Element Financial Announces Increases of Previously Announced Offerings of Common Shares and Cumulative 5-Year Rate Reset Preferred Shares to an Aggregate of $500 Million


TORONTO, ONTARIO--(Marketwired - Dec. 10, 2013) -

NOT FOR DISSEMINATION IN THE UNITED STATES OR FOR DISTRIBUTION TO U.S. NEWSWIRE SERVICES.

This news release does not constitute an offer to sell or a solicitation of an offer to buy any of the securities in the United States. The securities have not been and will not be registered under the United States Securities Act of 1933, as amended (the "U.S. Securities Act") or any state securities laws and may not be offered or sold within the United States or to U.S. Persons unless registered under the U.S. Securities Act and applicable state securities laws or an exemption from such registration is available.

Element Financial Corporation (TSX:EFN) ("Element" or the "Company") is pleased to announce that it has amended the terms of its previously announced bought deal offering of common shares of Element ("Common Shares") to increase the size of such offering to approximately $400 million (the "Common Share Offering") and its previously announced bought deal offering of Cumulative 5-Year Rate Reset Preferred Shares, Series A of Element ("Series A Preferred Shares") to increase the size of such offering to $100 million (the "Preferred Share Offering", and together with the Common Share Offering, the "Offerings"), for aggregate gross proceeds for the Offerings of approximately $500 million.

Under the amended terms of the Common Share Offering, a syndicate of underwriters co-led by GMP Securities L.P, BMO Capital Markets, CIBC World Markets and RBC Capital Markets and including Credit Suisse Securities (Canada) Inc., National Bank Financial Inc., TD Securities Inc. and Cormark Securities Inc. (collectively, the "Common Share Underwriters") have agreed to purchase, on a bought deal basis, an aggregate of 29,100,000 Common Shares at a price of $13.75 per Common Share for total gross proceeds of approximately $400 million.

Under the amended terms of the Preferred Share Offering, a syndicate of underwriters co-led by GMP Securities L.P, National Bank Financial Inc., BMO Capital Markets, CIBC World Markets, RBC Capital Markets and TD Securities Inc. and including Manulife Securities Inc. and Hampton Securities Limited (collectively, the "Preferred Share Underwriters") have agreed to purchase, on a bought deal basis, an aggregate of 4,000,000 Series A Preferred Shares at a price of $25.00 per Series A Preferred Share for total gross proceeds of $100 million.
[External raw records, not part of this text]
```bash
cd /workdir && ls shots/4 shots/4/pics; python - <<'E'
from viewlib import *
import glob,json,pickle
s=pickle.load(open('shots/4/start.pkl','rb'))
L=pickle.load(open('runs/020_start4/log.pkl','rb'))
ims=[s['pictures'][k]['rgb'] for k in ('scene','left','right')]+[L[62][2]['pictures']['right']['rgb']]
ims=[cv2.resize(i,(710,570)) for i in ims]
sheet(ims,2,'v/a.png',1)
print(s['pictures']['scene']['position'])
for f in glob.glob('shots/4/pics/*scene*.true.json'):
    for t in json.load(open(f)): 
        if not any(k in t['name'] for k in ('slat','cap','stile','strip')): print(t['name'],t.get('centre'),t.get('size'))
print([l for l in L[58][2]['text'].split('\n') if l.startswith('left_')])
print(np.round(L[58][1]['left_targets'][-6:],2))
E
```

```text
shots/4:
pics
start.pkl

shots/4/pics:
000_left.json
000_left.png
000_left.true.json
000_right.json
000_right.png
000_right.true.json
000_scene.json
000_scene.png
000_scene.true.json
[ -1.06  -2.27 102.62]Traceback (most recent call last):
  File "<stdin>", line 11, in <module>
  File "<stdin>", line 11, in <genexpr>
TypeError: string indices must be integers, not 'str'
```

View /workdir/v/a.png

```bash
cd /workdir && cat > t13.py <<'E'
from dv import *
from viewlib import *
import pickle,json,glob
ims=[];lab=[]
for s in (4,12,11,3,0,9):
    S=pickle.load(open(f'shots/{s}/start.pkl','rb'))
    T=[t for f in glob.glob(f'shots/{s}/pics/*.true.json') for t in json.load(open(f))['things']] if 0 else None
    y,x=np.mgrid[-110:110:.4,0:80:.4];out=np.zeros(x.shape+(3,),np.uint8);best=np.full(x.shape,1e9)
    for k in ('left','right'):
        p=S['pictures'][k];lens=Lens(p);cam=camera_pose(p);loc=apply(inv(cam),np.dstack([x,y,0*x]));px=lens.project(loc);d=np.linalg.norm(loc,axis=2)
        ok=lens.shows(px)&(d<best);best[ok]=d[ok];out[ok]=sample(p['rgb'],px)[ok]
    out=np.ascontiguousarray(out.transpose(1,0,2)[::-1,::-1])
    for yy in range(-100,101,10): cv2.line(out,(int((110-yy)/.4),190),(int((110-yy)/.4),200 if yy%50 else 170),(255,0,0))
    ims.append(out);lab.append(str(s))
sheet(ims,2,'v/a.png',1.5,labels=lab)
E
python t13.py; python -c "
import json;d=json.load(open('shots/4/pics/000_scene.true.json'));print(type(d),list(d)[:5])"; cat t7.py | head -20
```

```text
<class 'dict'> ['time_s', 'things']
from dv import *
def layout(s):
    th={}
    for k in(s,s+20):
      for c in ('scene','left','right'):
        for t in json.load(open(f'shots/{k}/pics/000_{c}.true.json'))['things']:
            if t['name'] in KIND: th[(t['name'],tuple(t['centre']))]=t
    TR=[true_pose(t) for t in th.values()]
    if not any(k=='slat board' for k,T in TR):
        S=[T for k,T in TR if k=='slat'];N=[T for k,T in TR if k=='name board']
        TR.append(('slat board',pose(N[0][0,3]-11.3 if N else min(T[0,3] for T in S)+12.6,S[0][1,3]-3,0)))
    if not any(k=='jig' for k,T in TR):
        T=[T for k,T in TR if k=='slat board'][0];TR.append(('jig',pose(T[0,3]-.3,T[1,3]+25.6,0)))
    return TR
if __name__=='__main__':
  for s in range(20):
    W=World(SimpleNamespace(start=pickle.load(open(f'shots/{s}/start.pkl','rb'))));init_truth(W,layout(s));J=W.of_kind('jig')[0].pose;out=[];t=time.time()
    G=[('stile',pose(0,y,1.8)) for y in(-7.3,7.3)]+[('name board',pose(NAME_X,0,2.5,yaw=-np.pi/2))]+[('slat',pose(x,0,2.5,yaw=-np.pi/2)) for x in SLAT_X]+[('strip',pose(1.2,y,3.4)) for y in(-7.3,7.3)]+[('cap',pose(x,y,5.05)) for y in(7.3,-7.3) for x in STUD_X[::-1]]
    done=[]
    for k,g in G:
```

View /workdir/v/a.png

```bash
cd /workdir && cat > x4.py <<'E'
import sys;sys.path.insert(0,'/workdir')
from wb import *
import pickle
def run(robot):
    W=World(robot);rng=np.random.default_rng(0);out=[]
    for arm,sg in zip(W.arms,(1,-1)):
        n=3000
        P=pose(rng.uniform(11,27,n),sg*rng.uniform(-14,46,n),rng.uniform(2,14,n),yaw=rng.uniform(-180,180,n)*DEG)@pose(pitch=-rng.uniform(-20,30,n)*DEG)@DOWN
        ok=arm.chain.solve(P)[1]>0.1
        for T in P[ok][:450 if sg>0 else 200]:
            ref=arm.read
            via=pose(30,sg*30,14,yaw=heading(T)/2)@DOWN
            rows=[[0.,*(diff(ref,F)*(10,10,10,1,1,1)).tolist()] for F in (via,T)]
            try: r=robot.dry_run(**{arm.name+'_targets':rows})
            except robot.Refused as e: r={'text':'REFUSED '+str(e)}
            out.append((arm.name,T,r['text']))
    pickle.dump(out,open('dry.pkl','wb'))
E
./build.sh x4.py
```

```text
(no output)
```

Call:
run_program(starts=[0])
Holders of the Series A Preferred Shares will be entitled, as and when declared by the Board of Directors of the Company, to receive a cumulative quarterly fixed dividend for the initial five-year period ending December 31, 2018 of 6.60% per annum. Thereafter, the dividend rate will reset every five years to an annual dividend rate equal to the 5-Year Government of Canada Bond Yield as quoted on Bloomberg on the 30th day prior to the first day of the relevant subsequent five year fixed rate period plus 4.71%. Holders of the Series A Preferred Shares will have the right to convert their shares into Cumulative Floating Rate Preferred Shares, Series B of the Company (the "Floating Rate Series B Preferred Shares"), subject to certain conditions and the Company's right to redeem the Series A Preferred Shares, on December 31, 2018 and on December 31 every five years thereafter. Holders of the Floating Rate Series B Preferred Shares will be entitled to receive a quarterly floating rate dividend, as and when declared by the Board of Directors of the Company, equal to the then current three-month Government of Canada Treasury Bill yield plus 4.71%. Holders of the Floating Rate Series B Preferred Shares may convert their Floating Rate Series B Preferred Shares into Series A Preferred Shares, subject to certain conditions and the Company's right to redeem the Floating Rate Series B Preferred Shares, on December 31, 2023 and on December 31 every five years thereafter. The Series A Preferred Shares will not be rated.

The Company has granted to each of the Common Share Underwriters and the Preferred Share Underwriters an option (collectively, the "Over-Allotment Options"), which may be exercised at any time for a period of 30 days following the closing of the Offerings, to purchase at the issue price under the Offerings an additional 4,365,000 Common Shares for additional gross proceeds of up to approximately $60 million and an additional 600,000 Series A Preferred Shares for additional gross proceeds of up to $15 million. In the event that the Over-Allotment Options are exercised in their entirety, the aggregate gross proceeds of the Offerings will be approximately $575 million.

The net proceeds of the Common Share Offering and Preferred Share Offering will be used to originate and finance, directly or indirectly, finance assets and for general corporate purposes.

For each of the Common Share Offering and the Preferred Share Offering, Element will file a supplement to the final short form base shelf prospectus of Element dated December 6, 2013 with Canadian securities regulatory authorities in all Canadian provinces. The Offering is scheduled to close on or about December 17, 2013, subject to certain conditions, including obtaining all necessary regulatory approvals.

About Element Financial Corporation

With total assets of approximately $2.7 billion, Element Financial Corporation is one of North America's leading independent equipment finance companies. Element operates across North America in three verticals of the equipment finance market - Element Capital provides large ticket equipment financing, Element Finance serves the mid-ticket equipment finance market and Element Fleet provides vehicle fleet leasing and management solutions.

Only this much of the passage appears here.